L’esecuzione contro il terzo proprietario, invece, non è esperibile nei confronti del fideiussore.
La espropriazione forzata, sia mobiliare che immobiliare, va iniziata e proseguita contro il terzo prevedendosi la notifica del
titolo esecutivo e del
precetto anche al terzo.
Ci si è chiesti se il creditore istante debba conseguire un autonomo titolo esecutivo contro il terzo, dubbio che è stato risolto facendosi rinvio all’
art. 603 del c.p.c. nonché all’[[2870cc], per il quale il terzo datore che non ha preso parte al giudizio diretto alla condanna del debitore può opporre al creditore le eccezioni di cui all’

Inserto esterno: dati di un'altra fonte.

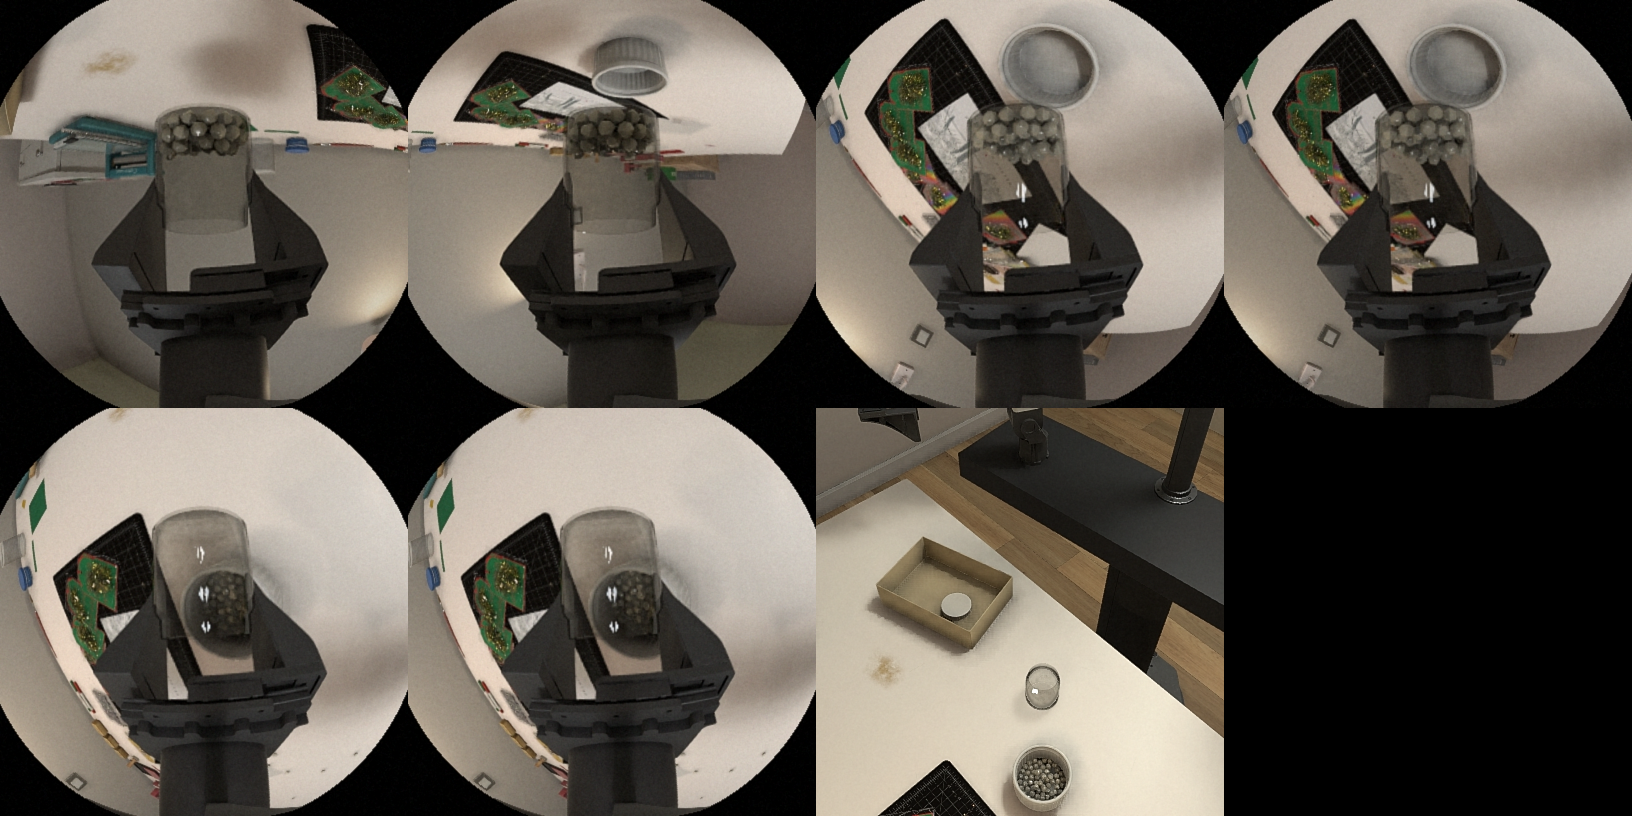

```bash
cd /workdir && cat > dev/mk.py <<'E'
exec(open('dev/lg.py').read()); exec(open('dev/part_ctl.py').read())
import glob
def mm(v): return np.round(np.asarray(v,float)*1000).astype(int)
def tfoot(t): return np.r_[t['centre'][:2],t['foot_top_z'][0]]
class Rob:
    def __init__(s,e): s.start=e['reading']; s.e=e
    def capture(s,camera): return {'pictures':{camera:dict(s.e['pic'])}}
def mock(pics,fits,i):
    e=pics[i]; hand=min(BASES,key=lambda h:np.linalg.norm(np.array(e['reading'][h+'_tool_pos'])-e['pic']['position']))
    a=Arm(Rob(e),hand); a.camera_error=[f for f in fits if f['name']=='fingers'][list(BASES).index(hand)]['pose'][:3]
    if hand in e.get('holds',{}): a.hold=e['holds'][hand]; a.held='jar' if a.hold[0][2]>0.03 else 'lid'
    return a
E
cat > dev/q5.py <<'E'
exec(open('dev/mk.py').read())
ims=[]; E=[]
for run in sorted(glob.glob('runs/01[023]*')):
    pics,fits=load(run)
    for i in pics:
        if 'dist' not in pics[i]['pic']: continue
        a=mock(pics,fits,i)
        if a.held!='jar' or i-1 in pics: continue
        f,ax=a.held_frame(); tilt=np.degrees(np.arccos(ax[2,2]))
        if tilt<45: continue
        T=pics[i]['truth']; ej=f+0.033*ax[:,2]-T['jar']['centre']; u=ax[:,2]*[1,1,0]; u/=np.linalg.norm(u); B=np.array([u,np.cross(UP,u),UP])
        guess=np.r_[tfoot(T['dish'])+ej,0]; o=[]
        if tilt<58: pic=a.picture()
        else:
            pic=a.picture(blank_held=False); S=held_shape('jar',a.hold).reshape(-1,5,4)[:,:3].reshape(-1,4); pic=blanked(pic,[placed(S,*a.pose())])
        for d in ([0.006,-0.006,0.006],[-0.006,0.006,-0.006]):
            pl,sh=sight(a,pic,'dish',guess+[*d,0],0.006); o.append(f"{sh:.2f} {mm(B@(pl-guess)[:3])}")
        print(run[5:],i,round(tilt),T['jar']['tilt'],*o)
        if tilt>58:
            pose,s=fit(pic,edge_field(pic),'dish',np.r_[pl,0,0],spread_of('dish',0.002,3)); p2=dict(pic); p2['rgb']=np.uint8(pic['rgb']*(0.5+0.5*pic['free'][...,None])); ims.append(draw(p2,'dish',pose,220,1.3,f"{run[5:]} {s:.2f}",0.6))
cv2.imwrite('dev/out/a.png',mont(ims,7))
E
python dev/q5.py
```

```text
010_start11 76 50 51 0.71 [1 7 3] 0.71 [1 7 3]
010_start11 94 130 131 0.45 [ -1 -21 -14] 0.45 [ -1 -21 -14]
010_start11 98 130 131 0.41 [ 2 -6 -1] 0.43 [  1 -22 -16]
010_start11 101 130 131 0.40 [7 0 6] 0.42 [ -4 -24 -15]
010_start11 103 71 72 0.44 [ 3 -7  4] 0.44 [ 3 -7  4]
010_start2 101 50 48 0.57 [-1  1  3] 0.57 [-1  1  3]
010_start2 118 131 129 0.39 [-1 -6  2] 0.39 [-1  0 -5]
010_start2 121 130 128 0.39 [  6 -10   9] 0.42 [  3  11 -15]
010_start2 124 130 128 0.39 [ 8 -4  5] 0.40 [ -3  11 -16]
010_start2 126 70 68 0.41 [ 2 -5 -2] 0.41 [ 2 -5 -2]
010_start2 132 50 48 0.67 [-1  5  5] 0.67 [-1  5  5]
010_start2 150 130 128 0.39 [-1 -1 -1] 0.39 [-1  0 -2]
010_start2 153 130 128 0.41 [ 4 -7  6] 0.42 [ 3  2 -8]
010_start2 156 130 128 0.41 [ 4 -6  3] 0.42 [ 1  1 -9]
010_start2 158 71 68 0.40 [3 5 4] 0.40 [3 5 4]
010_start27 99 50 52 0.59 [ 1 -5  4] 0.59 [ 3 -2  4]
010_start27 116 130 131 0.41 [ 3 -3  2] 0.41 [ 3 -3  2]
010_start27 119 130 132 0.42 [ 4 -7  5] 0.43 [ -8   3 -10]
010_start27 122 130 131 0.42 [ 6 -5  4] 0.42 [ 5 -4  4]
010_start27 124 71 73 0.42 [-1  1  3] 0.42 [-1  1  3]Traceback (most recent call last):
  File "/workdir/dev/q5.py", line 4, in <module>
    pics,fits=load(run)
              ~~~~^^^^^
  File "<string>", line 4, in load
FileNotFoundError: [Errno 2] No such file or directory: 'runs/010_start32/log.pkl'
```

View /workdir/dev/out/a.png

art. 2859 del c.c., ossia quelle proprie del terzo acquirente.
In ogni caso, nulla vieta che il creditore istante possa chiedere ed ottenere un ulteriore e diverso titolo esecutivo anche contro il terzo per impedire opposizioni
in executivis, mentre è evidente che il titolo esecutivo contro il debitore costituisca condizione necessaria e sufficiente per agire esecutivamente contro il terzo proprietario.
Con particolare riferimento ai beni gravati da
pegno o
ipoteca, va detto che la responsabilità del terzo trova il suo fondamento causale nel vincolo di sequela che collega il bene al pagamento del debito altrui.
L’ampia formulazione della norma fa sì che nella categoria di coloro i cui beni sono gravati di ipoteca per debito altrui, possano ricomprendersi sia il terzo acquirente (
terzo possessore) che il terzo datore di ipoteca.
Ciò comporta che, qualora il debitore, dopo la costituzione dell'ipoteca, abbia alienato a terzi l'immobile gravato, soltanto il terzo risultante dal titolo trascritto va considerato come attuale proprietario dell'immobile, e pertanto il processo esecutivo va instaurato da parte del creditore ipotecario nei confronti del terzo.
L’esecuzione su beni alienati ad un terzo con atto revocato per frode presuppone per la sua legittimità l’esistenza di una sentenza di revoca ottenuta in presenza di
consilium fraudis; soltanto i creditori che hanno ottenuto la revoca dell'atto possono servirsi del rimedio promovendo la espropriazione di quei beni che sono ancora nella titolarità (e possesso) del terzo in forza del titolo esecutivo ottenuto contro il debitore.
La
revoca dell'atto, tuttavia, non dà luogo al ritorno del bene nel patrimonio del debitore, e ciò perché da essa non discende alcun effetto di diritto sostanziale a favore del debitore alienante (titolare del diritto di proprietà e possessore del bene resta sempre l'acquirente).
L’acquirente, da parte sua, avrà il diritto di recuperare dall'alienante quanto a lui corrisposto in conseguenza dell'acquisto revocato, ma solo sul residuo, dopo che siano stati soddisfatti gli altri creditori.